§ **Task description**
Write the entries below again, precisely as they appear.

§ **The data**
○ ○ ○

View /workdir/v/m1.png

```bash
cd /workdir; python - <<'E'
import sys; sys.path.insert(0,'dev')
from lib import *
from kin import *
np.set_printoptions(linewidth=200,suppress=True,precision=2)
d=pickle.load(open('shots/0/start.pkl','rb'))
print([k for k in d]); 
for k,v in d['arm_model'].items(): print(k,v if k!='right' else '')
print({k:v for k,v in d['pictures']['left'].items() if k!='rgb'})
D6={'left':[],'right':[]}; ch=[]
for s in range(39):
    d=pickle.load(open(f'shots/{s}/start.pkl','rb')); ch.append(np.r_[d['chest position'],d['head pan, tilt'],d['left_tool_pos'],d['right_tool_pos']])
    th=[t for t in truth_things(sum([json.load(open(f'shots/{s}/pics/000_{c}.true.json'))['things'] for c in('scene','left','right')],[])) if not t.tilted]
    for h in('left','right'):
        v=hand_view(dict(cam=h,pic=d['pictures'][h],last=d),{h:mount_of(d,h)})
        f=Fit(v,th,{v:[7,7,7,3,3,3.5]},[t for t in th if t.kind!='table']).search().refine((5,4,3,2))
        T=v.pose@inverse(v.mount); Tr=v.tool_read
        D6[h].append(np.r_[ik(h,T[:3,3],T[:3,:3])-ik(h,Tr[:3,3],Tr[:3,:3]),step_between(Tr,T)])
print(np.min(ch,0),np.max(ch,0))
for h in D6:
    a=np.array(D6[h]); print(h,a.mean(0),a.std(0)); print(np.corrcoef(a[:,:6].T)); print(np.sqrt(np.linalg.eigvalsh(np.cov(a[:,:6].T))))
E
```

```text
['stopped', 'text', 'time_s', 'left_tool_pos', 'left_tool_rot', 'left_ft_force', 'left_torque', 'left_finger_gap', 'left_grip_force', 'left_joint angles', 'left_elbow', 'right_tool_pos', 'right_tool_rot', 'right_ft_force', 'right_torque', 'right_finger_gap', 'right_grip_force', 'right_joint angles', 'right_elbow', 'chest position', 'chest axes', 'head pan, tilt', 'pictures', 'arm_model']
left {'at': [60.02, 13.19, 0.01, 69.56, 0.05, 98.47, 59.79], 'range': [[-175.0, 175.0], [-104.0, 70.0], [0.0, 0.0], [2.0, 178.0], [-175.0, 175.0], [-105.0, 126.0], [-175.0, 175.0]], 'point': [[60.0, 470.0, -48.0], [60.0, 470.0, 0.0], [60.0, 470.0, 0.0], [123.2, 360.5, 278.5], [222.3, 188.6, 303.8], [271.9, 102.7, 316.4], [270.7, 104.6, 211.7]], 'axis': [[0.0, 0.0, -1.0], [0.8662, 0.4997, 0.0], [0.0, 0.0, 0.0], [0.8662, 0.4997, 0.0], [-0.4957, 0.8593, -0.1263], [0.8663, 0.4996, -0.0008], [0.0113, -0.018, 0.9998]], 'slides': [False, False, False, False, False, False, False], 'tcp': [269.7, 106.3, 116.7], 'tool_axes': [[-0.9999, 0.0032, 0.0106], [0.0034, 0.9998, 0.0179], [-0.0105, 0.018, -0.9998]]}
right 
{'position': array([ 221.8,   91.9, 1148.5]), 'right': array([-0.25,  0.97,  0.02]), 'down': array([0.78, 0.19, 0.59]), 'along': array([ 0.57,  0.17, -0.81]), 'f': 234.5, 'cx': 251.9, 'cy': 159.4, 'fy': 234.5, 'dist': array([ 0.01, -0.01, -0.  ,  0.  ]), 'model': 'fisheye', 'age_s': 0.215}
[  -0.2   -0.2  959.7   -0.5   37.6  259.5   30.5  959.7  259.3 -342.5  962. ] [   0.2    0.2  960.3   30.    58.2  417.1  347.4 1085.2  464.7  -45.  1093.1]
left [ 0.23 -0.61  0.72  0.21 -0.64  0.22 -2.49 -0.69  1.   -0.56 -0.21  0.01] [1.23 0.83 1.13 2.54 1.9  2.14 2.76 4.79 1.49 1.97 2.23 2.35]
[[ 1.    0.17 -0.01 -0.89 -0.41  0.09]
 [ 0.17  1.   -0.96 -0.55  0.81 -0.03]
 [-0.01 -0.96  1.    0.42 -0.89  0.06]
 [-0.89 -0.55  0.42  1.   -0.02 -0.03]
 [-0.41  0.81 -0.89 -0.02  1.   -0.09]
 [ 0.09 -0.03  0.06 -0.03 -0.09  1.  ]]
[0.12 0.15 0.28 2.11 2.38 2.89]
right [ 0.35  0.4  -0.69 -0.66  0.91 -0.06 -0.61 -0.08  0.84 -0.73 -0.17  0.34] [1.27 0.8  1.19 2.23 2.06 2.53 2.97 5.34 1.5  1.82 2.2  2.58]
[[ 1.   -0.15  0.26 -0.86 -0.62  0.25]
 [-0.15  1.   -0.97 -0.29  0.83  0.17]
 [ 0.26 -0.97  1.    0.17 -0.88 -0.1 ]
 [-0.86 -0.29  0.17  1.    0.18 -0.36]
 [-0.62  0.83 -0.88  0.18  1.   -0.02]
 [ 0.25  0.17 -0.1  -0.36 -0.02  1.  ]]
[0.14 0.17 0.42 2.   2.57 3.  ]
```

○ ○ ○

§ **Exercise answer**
View /workdir/v/m1.png

```bash
cd /workdir; python - <<'E'
import sys; sys.path.insert(0,'dev')
from lib import *
from kin import *
np.set_printoptions(linewidth=200,suppress=True,precision=2)
d=pickle.load(open('shots/0/start.pkl','rb'))
print([k for k in d]); 
for k,v in d['arm_model'].items(): print(k,v if k!='right' else '')
print({k:v for k,v in d['pictures']['left'].items() if k!='rgb'})
D6={'left':[],'right':[]}; ch=[]
for s in range(39):
    d=pickle.load(open(f'shots/{s}/start.pkl','rb')); ch.append(np.r_[d['chest position'],d['head pan, tilt'],d['left_tool_pos'],d['right_tool_pos']])
    th=[t for t in truth_things(sum([json.load(open(f'shots/{s}/pics/000_{c}.true.json'))['things'] for c in('scene','left','right')],[])) if not t.tilted]
    for h in('left','right'):
        v=hand_view(dict(cam=h,pic=d['pictures'][h],last=d),{h:mount_of(d,h)})
        f=Fit(v,th,{v:[7,7,7,3,3,3.5]},[t for t in th if t.kind!='table']).search().refine((5,4,3,2))
        T=v.pose@inverse(v.mount); Tr=v.tool_read
        D6[h].append(np.r_[ik(h,T[:3,3],T[:3,:3])-ik(h,Tr[:3,3],Tr[:3,:3]),step_between(Tr,T)])
print(np.min(ch,0),np.max(ch,0))
for h in D6:
    a=np.array(D6[h]); print(h,a.mean(0),a.std(0)); print(np.corrcoef(a[:,:6].T)); print(np.sqrt(np.linalg.eigvalsh(np.cov(a[:,:6].T))))
E
```

```text
['stopped', 'text', 'time_s', 'left_tool_pos', 'left_tool_rot', 'left_ft_force', 'left_torque', 'left_finger_gap', 'left_grip_force', 'left_joint angles', 'left_elbow', 'right_tool_pos', 'right_tool_rot', 'right_ft_force', 'right_torque', 'right_finger_gap', 'right_grip_force', 'right_joint angles', 'right_elbow', 'chest position', 'chest axes', 'head pan, tilt', 'pictures', 'arm_model']
left {'at': [60.02, 13.19, 0.01, 69.56, 0.05, 98.47, 59.79], 'range': [[-175.0, 175.0], [-104.0, 70.0], [0.0, 0.0], [2.0, 178.0], [-175.0, 175.0], [-105.0, 126.0], [-175.0, 175.0]], 'point': [[60.0, 470.0, -48.0], [60.0, 470.0, 0.0], [60.0, 470.0, 0.0], [123.2, 360.5, 278.5], [222.3, 188.6, 303.8], [271.9, 102.7, 316.4], [270.7, 104.6, 211.7]], 'axis': [[0.0, 0.0, -1.0], [0.8662, 0.4997, 0.0], [0.0, 0.0, 0.0], [0.8662, 0.4997, 0.0], [-0.4957, 0.8593, -0.1263], [0.8663, 0.4996, -0.0008], [0.0113, -0.018, 0.9998]], 'slides': [False, False, False, False, False, False, False], 'tcp': [269.7, 106.3, 116.7], 'tool_axes': [[-0.9999, 0.0032, 0.0106], [0.0034, 0.9998, 0.0179], [-0.0105, 0.018, -0.9998]]}
right 
{'position': array([ 221.8,   91.9, 1148.5]), 'right': array([-0.25,  0.97,  0.02]), 'down': array([0.78, 0.19, 0.59]), 'along': array([ 0.57,  0.17, -0.81]), 'f': 234.5, 'cx': 251.9, 'cy': 159.4, 'fy': 234.5, 'dist': array([ 0.01, -0.01, -0.  ,  0.  ]), 'model': 'fisheye', 'age_s': 0.215}
[  -0.2   -0.2  959.7   -0.5   37.6  259.5   30.5  959.7  259.3 -342.5  962. ] [   0.2    0.2  960.3   30.    58.2  417.1  347.4 1085.2  464.7  -45.  1093.1]
left [ 0.23 -0.61  0.72  0.21 -0.64  0.22 -2.49 -0.69  1.   -0.56 -0.21  0.01] [1.23 0.83 1.13 2.54 1.9  2.14 2.76 4.79 1.49 1.97 2.23 2.35]
[[ 1.    0.17 -0.01 -0.89 -0.41  0.09]
 [ 0.17  1.   -0.96 -0.55  0.81 -0.03]
 [-0.01 -0.96  1.    0.42 -0.89  0.06]
 [-0.89 -0.55  0.42  1.   -0.02 -0.03]
 [-0.41  0.81 -0.89 -0.02  1.   -0.09]
 [ 0.09 -0.03  0.06 -0.03 -0.09  1.  ]]
[0.12 0.15 0.28 2.11 2.38 2.89]
right [ 0.35  0.4  -0.69 -0.66  0.91 -0.06 -0.61 -0.08  0.84 -0.73 -0.17  0.34] [1.27 0.8  1.19 2.23 2.06 2.53 2.97 5.34 1.5  1.82 2.2  2.58]
[[ 1.   -0.15  0.26 -0.86 -0.62  0.25]
 [-0.15  1.   -0.97 -0.29  0.83  0.17]
 [ 0.26 -0.97  1.    0.17 -0.88 -0.1 ]
 [-0.86 -0.29  0.17  1.    0.18 -0.36]
 [-0.62  0.83 -0.88  0.18  1.   -0.02]
 [ 0.25  0.17 -0.1  -0.36 -0.02  1.  ]]
[0.14 0.17 0.42 2.   2.57 3.  ]
```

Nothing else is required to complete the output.